Чтение онлайн

ЖАНРЫ

Шрифт:

— Казуистика. Он сам признал. — Бас одернул на себе серый полуфренч. — Хочу пояснить то, чего не захотели пояснить вы, Иван Денисович. Рукой Тищенко внесены исправления уже в рабочие чертежи проекта. Но об этом после. Я считаю, что зачитанное письмо не снимает ответственности с товарища Тищенко. Когда Иршу принимали на работу, подлинное его лицо не было известно. Тищенко взял в отдел сына старосты, еще и посоветовал ему скрыть прошлое своего отца. Может, он скажет…
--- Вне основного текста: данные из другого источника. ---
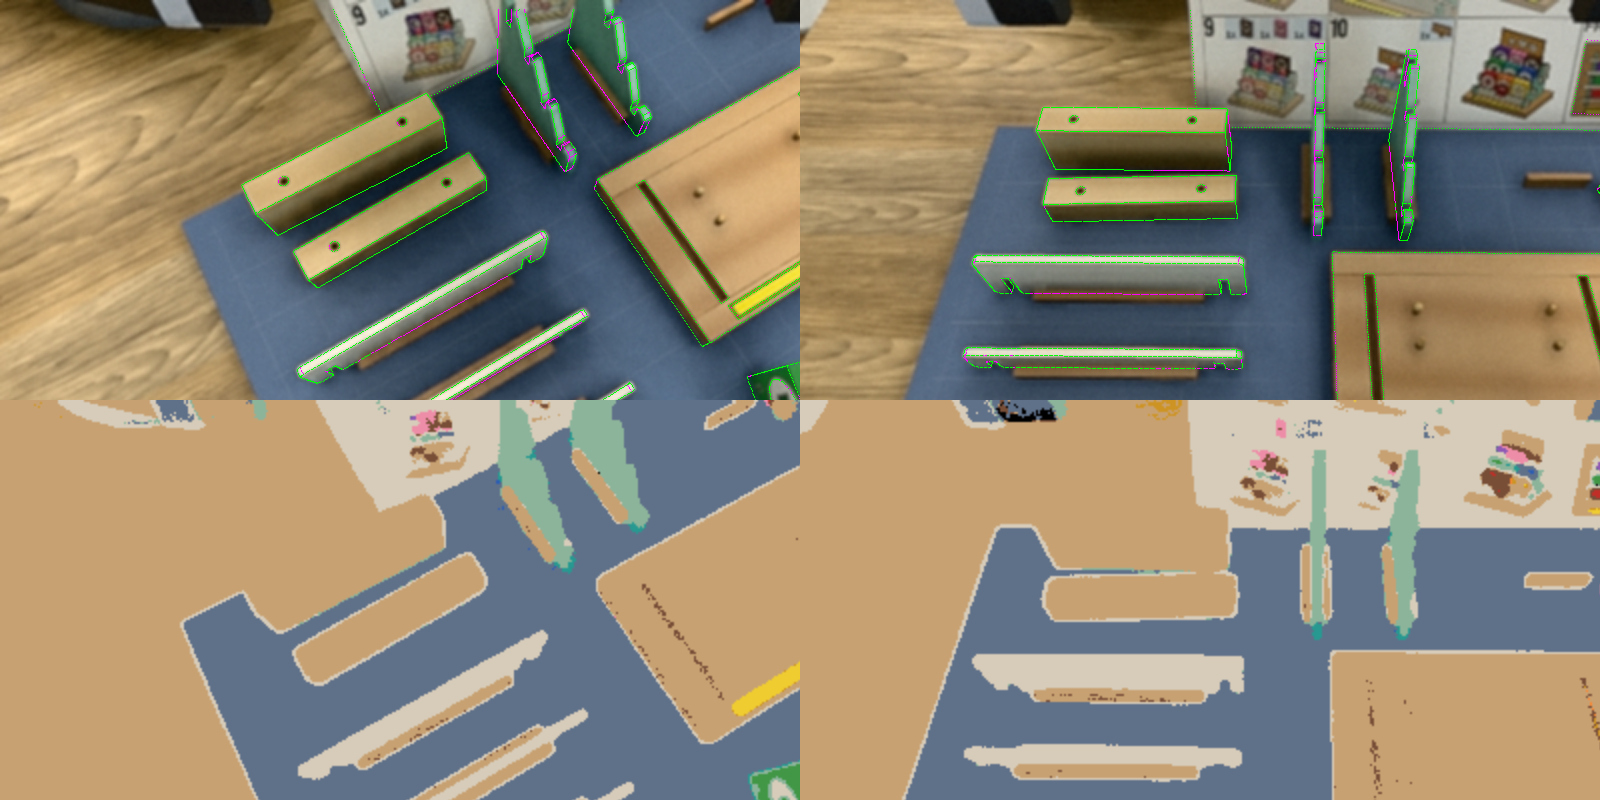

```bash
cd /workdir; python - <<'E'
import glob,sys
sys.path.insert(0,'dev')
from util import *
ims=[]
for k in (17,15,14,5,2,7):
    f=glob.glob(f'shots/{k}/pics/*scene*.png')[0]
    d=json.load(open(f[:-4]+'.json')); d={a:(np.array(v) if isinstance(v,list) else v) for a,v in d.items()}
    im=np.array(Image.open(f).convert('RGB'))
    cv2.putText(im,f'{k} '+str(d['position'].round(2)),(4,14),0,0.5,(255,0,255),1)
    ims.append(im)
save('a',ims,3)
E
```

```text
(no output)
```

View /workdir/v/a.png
— Я уже говорил. Я верил, потому что знал Гната Иршу, — как-то нехотя ответил Тищенко.

— Да, я понимаю, интуиция! — скривил губы Бас. — Так вот, как вы знаете, я человек прямой…

— Прямее палки, — бросил Огиенко.

— Пусть. Не скрываю. К врагам, верхоглядам, расхитителям…

— Ну, почему вы всегда берете на себя прокурорские функции? Кто

вас уполномочивал? — в сердцах крикнул Огиенко.

— Народ, именем народа…

— Эх, его именем…

— Не перебивайте. Если бы такое совершил я, нарушил порядок, и слова бы не сказал. Судить! На полную катушку. От — и до!

«Может, действительно не стал бы защищаться», — подумал Тищенко.

— Это утрата не только бдительности, но и позиции. Кто скажет, что страшнее? А если уж быть откровенным до конца, это вообще стиль руководства Тищенко. Сплошной самотек! От и до! Он никогда не придерживался инструкций. Вот эта станция — лучшая иллюстрация! Ведь авария все-таки произошла, государственные средства пущены на ветер. И это в то время, когда вся страна борется за экономию…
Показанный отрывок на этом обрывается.